Entrevista Almir Sater • ‘Gosto que me ouçam com os olhos fechados’ • Rodrigo Teixeira • 21.09.2013

O violeiro Almir Sater retorna à terra natal neste domingo e diz que traz show velho, mas com emoção nova

Desde novembro de 2012 que o músico Almir Sater não faz um show em Campo Grande. O jejum de apresentações em sua terra natal, no entanto, termina neste domingo (22). O cantor e compositor campo-grandense vai tocar com sua trupe no Centro de Convenções Rubens Gil de Camillo, a partir das 20h. Espirituoso, o próprio músico faz graça do fato de seu show já ser conhecido do público e não sofrer grandes alterações no repertório. “Convido a todos para ir ao concerto para ver meu velho show que sempre tem uma emoção nova”, ressalta.

Almir avisa que seu espetáculo está mais voltado para o clima da fronteira e que não está usando percussão na formação da banda. “O clima está mais em cima dos violões mesmo”, reconhece. Avesso a produzir DVDs ou se dedicar a produção de conteúdo para páginas na Internet ou redes sociais, o violeiro é prático nesta área. “Se eu fizer um site oficial vou ter a responsabilidade de colocar conteúdo nele sempre e não quero isso. Tenho a felicidade de contar com pessoas generosas que estão postando informações sobre os shows e agenda e está dando certo. Quanto ao DVD, prefiro que as pessoas escutem minha música de olhos fechados”, provoca.

O estilo, avesso a grande mídia, já virou uma marca do músico. “No começo era preguiça mesmo, mas depois o pessoal achou que era charme”, avalia. Segundo a entrevista exclusiva concedida ao O Estado de MS, os clássicos estarão todos no repertório, mas, a energia será, confome prometeu o violeiro, nova. Confira a entrevista!

Rodrigo Teixeira – O projeto Comitiva Esperança completa 30 anos em 2013. Como você analisa aquele Pantanal que você encontrou, junto com o parceiro Paulo Simões e o saudoso Zé Gomes, com a região atualmente?

Almir Sater – O Pantanal de hoje tem regiões que se desenvolveram mais e outras menos. Mas as pessoas que vivem no Pantanal estão mais conscientes atualmente. O ser humano, de um modo geral, está evoluindo na minha opinião. Eu me considero um conservacionista e o pantaneiro sempre foi. O pessoal que mora no Pantanal também sempre foi acostumado com fartura.

Você estava formatando um projeto em parceria com o Maurício de Sousa, criador da Turma da Mônica, que envolvia a conservação do Pantanal. Como está este projeto?
Este projeto com o Maurício de Sousa não andou para frente. Infelizmente. Minha ideia é aproveitar a mão de obra do homem ribeirinho, da população que é acostumada com os rios e depende deles para viver. Então, na época da piracema, em que o ribeirinho não pode pescar porque é proibido por lei, ele iria ganhar uma quantia em dinheiro para transitar nos rios e retirar o que achasse de sujeira. Ele iria usar aquele período em que normalmente tem que ficar parado para ajudar a conservar os rios e proteger o meio ambiente. Com isso, teria um trabalho neste período da piracema e iria ganhar mais. Então queria reunir um pessoal para discutir isso, qual a maneira melhor de implantar este projeto e tudo mais.

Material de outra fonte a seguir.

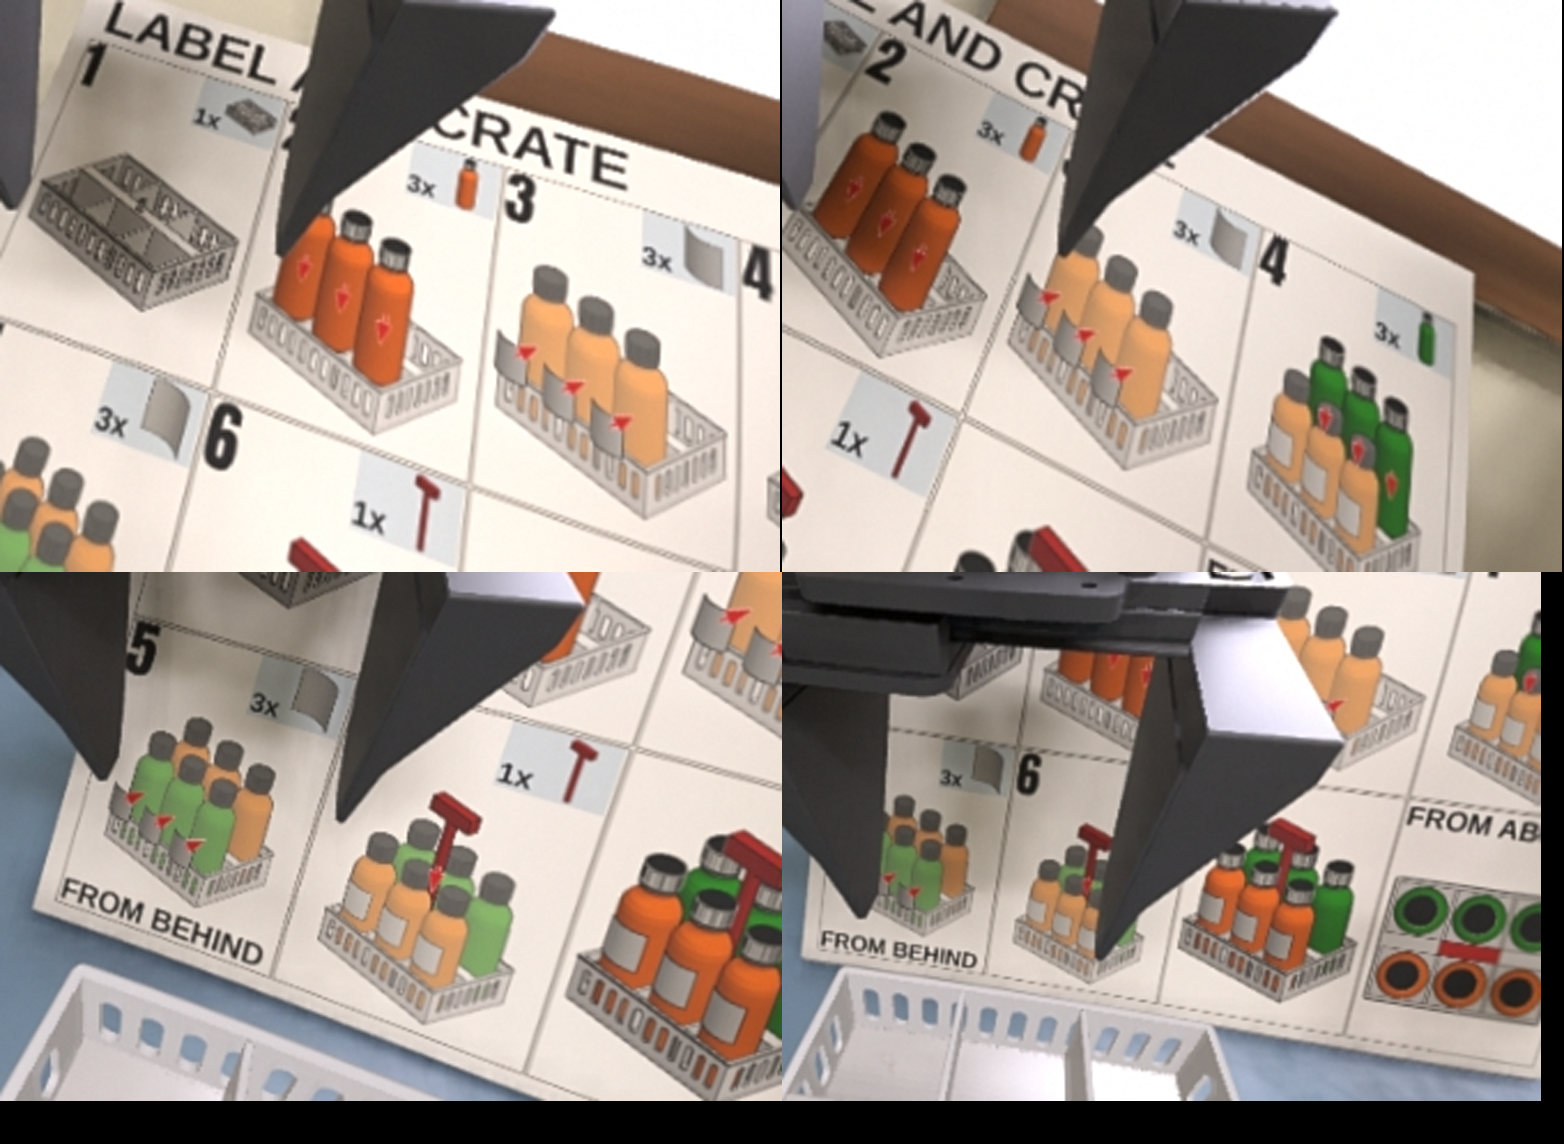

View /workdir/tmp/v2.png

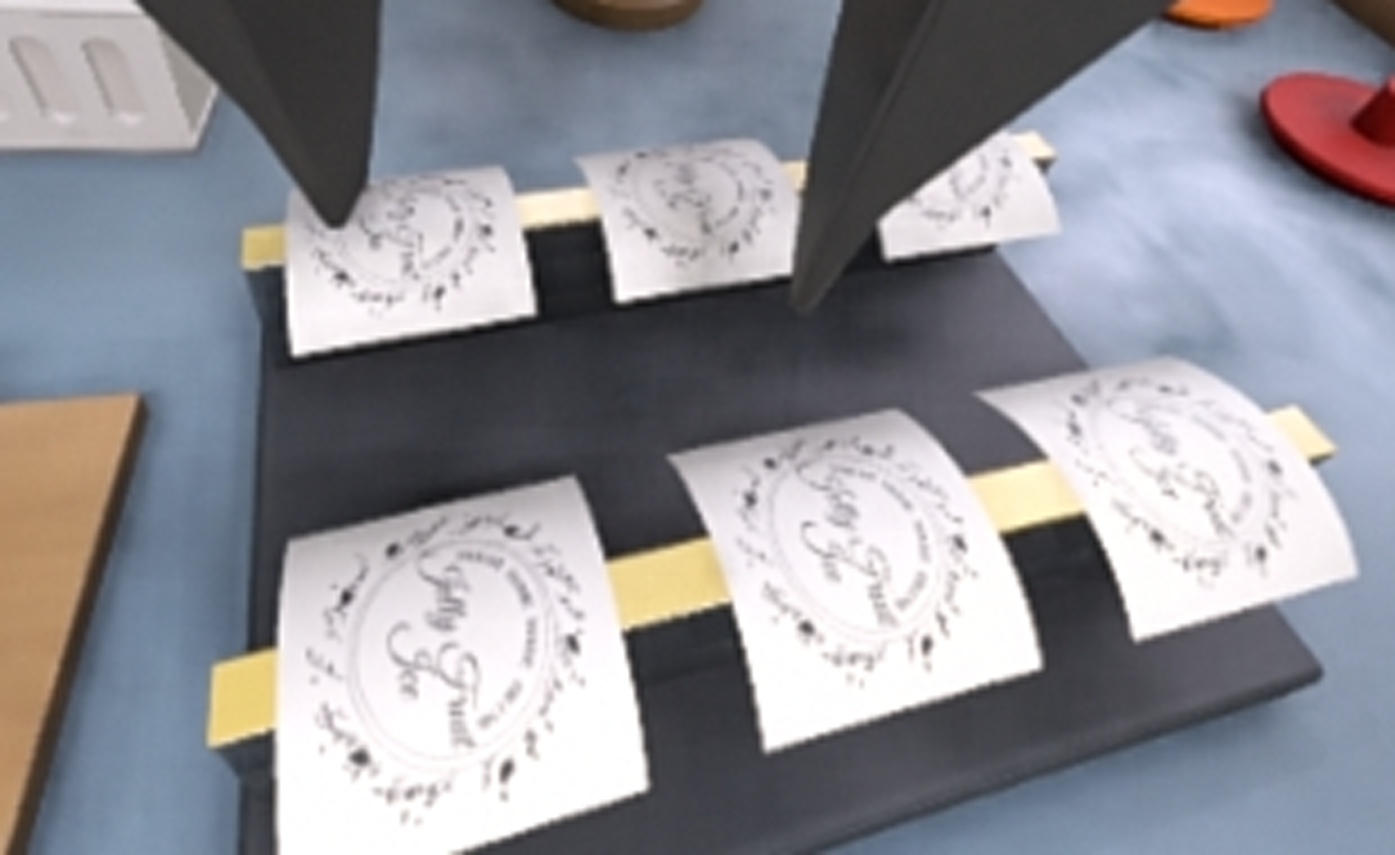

Como você analisa o fato de um projeto como este, que é positivo, não conseguir obter parceiros com facilidade?
Eu confesso que ando meio descrente. Muitos parceiros poderiam participar deste projeto para ajudar a limpar rios, como o Aquidauana, o Coxim e o Taquari, mas é muito complicado para concretizar. A sociedade até tem vontade de ajudar, mas quem decide, na verdade, é que é devagar. O pessoal que é autoridade é muito bom de reunião, mas na hora de decidir mesmo, demora. Por isso, estou me afastando de projetos assim e focando mesmo nos shows.

A Maria Bethânia gravou e está cantando a música ‘Planície de Prata’, parceria sua com Paulo Simões. Como foi que a Bethânia conheceu esta música?
Na verdade, a Bethânia viu uma entrevista que dei para a repórter Cláudia Gaigher, da TV Morena, afiliada da Globo, em que eu toquei esta música. Depois ela me ligou perguntando da canção. Eu cantei e toquei pra ela pelo telefone mesmo, para ela ter uma noção melhor da melodia e da harmonia, e depois vi que a Bethânia tinha gravado. Eu não escutei ainda, mas deve ter ficado muito bom. A Bethânia tem muita sensibilidade e vai atrás dos autores. Ela é muito antenada com o que está acontecendo.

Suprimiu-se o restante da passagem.